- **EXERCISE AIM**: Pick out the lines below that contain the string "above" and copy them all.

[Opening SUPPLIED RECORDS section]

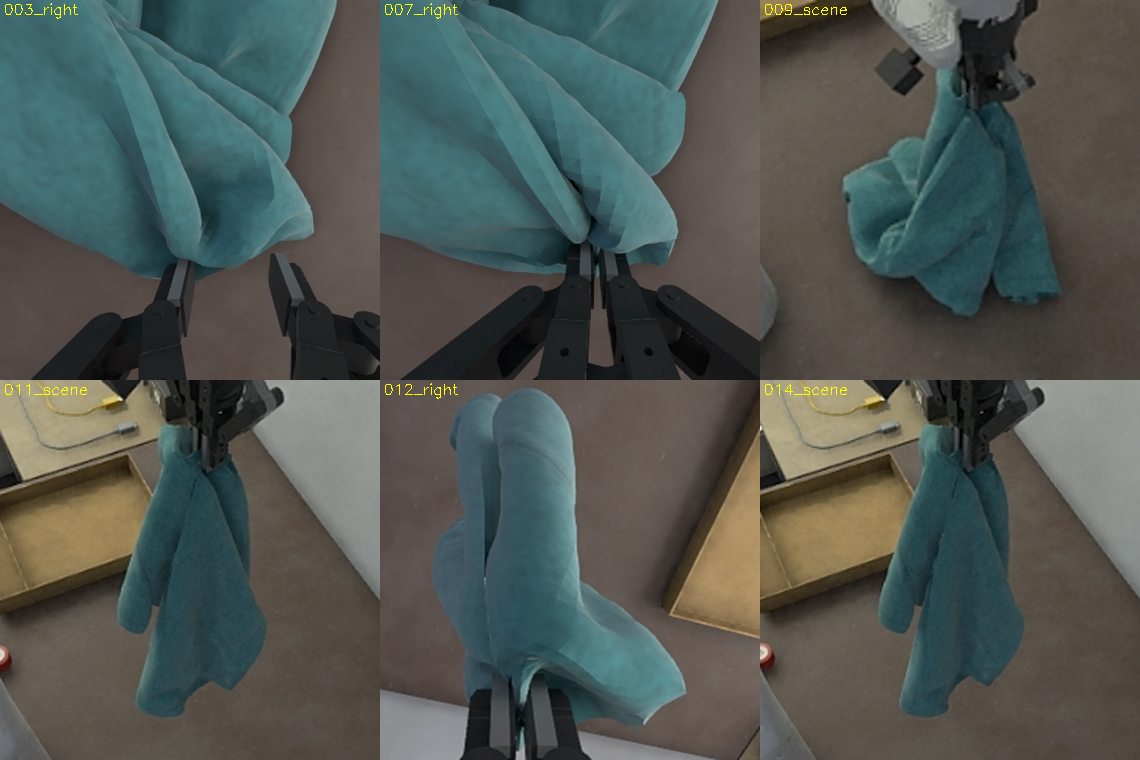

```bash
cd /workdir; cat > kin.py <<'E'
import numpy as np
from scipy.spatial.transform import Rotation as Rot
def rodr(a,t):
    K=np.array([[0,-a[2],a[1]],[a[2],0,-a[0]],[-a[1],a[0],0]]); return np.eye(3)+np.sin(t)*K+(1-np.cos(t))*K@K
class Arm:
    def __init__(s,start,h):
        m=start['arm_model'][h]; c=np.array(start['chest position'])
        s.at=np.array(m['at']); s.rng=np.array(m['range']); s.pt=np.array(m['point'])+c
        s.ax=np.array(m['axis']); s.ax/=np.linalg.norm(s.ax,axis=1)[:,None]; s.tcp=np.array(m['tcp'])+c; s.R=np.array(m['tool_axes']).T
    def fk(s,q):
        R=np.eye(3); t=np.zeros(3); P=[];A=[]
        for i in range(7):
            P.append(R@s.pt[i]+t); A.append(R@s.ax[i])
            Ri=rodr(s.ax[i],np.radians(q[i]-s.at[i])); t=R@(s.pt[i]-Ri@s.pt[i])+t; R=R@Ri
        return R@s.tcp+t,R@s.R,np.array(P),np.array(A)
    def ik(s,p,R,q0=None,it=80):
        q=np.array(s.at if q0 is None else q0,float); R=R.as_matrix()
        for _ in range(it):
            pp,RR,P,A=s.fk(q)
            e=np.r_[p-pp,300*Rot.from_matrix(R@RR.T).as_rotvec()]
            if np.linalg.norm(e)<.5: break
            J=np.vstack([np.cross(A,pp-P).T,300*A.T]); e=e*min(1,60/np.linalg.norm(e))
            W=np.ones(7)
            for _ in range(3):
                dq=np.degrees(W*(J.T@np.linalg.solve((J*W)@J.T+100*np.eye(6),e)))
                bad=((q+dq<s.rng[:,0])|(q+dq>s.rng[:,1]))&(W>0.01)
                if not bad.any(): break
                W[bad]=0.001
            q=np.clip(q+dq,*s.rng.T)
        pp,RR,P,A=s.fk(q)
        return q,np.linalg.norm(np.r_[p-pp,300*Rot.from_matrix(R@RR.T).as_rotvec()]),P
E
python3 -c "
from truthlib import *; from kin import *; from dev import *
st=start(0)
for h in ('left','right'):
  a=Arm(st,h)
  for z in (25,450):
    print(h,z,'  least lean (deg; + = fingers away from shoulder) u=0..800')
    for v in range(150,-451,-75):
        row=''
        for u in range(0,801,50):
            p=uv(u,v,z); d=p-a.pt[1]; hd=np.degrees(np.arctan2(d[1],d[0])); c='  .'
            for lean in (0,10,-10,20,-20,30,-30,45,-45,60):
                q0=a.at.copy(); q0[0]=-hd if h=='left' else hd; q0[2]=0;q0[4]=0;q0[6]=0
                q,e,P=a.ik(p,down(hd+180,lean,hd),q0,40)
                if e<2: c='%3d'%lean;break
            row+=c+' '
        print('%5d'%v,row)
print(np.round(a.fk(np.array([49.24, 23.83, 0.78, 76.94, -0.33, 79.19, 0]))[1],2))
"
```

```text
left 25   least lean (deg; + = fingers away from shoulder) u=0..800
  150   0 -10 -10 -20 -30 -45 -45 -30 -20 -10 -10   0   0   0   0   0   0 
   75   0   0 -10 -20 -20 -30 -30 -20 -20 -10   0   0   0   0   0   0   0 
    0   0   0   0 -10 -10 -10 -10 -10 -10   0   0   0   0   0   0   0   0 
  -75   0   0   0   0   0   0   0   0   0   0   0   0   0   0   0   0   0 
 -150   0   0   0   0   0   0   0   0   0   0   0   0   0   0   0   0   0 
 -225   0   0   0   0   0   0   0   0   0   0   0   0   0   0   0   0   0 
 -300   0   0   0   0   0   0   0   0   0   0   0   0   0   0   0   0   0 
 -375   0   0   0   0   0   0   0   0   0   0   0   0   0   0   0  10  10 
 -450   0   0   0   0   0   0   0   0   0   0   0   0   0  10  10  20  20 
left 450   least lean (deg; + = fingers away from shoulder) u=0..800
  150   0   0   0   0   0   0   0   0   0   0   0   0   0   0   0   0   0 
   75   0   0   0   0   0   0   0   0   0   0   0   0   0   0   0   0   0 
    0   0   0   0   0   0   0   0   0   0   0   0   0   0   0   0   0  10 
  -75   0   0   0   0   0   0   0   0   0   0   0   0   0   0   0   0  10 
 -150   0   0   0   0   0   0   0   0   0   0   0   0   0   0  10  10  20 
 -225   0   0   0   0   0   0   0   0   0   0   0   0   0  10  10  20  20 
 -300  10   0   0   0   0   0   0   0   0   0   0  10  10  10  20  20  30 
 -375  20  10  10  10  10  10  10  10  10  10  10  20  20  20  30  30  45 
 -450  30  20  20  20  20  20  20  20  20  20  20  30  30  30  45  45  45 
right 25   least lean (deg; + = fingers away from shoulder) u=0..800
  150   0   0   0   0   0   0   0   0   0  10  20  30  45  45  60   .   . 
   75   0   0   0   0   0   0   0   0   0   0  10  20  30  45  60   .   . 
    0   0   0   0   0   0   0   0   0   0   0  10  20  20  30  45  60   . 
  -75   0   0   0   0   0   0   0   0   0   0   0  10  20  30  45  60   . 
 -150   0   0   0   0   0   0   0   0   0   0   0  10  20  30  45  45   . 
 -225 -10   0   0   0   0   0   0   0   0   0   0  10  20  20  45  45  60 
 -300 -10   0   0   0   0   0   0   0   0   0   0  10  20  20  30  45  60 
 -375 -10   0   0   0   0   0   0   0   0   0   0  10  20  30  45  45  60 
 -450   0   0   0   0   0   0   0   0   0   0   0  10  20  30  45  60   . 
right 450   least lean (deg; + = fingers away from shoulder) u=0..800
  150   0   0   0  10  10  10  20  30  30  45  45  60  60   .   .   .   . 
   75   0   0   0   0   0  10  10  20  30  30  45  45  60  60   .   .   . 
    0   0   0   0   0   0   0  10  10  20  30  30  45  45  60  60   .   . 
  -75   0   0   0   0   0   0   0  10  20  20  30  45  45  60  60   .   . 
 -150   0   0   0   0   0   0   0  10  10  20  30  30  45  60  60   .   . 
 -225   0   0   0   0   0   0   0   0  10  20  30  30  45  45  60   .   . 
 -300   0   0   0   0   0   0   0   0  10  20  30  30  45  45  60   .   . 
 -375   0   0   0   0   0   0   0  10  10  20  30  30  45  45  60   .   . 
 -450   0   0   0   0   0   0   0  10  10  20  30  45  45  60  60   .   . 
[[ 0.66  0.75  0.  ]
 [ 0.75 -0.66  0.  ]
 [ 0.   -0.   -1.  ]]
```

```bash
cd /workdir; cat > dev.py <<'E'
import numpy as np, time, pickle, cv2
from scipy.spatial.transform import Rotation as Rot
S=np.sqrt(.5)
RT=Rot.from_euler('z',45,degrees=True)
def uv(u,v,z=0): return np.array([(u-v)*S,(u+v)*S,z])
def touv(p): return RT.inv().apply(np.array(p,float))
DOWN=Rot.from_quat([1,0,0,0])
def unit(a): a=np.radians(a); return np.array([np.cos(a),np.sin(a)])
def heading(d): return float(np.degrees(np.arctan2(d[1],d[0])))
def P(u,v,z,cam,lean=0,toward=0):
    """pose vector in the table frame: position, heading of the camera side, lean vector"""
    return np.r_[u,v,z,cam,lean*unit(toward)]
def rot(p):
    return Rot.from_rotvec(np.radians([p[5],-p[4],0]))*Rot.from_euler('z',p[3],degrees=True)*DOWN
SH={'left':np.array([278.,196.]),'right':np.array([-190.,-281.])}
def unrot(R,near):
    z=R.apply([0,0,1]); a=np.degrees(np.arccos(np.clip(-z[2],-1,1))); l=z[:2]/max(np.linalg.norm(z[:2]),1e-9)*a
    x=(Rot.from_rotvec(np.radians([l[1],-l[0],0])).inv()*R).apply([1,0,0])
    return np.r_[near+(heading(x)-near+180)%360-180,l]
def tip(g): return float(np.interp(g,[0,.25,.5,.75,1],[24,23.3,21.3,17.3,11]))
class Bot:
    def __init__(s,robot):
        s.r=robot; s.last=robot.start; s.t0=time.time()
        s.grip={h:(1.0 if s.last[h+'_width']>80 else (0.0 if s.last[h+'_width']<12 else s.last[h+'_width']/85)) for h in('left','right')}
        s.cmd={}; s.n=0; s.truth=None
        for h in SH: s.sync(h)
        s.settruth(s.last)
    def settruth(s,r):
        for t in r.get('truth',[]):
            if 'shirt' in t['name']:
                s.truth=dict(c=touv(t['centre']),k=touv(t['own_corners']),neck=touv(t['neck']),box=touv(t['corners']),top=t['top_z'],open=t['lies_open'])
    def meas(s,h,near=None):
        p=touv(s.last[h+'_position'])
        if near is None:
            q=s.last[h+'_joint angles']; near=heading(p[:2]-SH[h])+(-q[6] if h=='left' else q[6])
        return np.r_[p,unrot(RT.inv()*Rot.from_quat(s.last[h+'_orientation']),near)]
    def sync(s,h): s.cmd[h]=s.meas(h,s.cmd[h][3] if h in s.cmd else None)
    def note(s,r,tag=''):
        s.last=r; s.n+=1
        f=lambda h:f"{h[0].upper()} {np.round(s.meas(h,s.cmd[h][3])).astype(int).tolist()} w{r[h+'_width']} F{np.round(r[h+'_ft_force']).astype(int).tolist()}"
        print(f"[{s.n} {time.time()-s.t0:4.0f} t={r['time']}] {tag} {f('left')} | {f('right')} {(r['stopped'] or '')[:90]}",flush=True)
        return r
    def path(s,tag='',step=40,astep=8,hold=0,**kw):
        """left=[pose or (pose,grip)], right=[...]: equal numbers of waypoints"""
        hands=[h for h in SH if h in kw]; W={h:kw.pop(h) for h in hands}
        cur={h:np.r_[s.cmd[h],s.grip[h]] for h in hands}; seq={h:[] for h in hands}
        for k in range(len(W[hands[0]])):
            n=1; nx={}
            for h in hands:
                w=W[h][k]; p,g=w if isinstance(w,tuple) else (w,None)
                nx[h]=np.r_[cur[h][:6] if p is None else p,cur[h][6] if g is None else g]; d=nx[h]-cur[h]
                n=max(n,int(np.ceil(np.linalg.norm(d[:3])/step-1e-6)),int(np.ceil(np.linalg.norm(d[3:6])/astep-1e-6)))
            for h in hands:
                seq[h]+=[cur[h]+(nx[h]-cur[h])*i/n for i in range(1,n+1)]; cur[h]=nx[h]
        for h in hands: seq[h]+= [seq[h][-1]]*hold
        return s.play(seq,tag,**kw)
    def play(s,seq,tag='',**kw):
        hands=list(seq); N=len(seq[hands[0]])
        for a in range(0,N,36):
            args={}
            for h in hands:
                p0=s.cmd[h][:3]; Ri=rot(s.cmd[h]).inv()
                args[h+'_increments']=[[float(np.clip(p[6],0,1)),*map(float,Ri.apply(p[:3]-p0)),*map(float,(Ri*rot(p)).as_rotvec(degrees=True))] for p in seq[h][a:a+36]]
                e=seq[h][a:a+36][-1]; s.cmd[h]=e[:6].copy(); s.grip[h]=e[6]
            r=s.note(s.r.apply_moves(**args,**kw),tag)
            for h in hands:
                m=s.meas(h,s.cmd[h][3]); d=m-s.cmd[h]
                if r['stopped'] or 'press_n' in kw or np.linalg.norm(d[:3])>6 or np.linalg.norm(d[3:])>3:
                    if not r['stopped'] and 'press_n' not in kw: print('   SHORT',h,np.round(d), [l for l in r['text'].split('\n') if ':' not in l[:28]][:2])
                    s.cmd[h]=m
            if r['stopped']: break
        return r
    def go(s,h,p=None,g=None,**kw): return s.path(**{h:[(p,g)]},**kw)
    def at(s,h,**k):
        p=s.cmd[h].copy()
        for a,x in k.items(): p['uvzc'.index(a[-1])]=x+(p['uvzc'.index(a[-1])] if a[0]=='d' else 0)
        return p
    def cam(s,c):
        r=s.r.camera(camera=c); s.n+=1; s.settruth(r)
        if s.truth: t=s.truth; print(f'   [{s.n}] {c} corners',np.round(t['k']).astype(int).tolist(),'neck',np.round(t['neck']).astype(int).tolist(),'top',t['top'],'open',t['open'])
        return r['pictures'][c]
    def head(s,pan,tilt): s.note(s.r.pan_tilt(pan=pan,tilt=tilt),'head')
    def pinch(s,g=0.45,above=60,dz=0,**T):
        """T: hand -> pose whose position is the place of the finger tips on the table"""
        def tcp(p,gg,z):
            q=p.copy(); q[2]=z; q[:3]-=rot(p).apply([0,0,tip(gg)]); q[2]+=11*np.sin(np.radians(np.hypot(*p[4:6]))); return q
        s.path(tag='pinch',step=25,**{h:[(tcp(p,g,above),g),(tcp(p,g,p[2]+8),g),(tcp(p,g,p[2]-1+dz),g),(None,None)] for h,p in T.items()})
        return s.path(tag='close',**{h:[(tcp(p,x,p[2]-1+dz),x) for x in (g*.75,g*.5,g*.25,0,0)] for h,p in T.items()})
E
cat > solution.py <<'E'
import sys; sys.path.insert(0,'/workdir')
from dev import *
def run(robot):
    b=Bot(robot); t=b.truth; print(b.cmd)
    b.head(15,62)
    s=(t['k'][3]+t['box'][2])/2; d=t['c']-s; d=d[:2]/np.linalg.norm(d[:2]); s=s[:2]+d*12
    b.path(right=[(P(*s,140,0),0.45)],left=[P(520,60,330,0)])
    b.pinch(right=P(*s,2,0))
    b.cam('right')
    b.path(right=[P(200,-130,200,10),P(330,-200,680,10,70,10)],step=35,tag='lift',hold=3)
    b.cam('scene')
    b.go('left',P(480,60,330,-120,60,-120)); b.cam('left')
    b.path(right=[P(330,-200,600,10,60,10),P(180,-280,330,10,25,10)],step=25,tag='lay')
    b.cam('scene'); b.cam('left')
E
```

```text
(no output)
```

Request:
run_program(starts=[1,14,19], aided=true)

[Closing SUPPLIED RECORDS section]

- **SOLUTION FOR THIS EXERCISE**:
    def pinch(s,g=0.45,above=60,dz=0,**T):
        s.path(tag='pinch',step=25,**{h:[(tcp(p,g,above),g),(tcp(p,g,p[2]+8),g),(tcp(p,g,p[2]-1+dz),g),(None,None)] for h,p in T.items()})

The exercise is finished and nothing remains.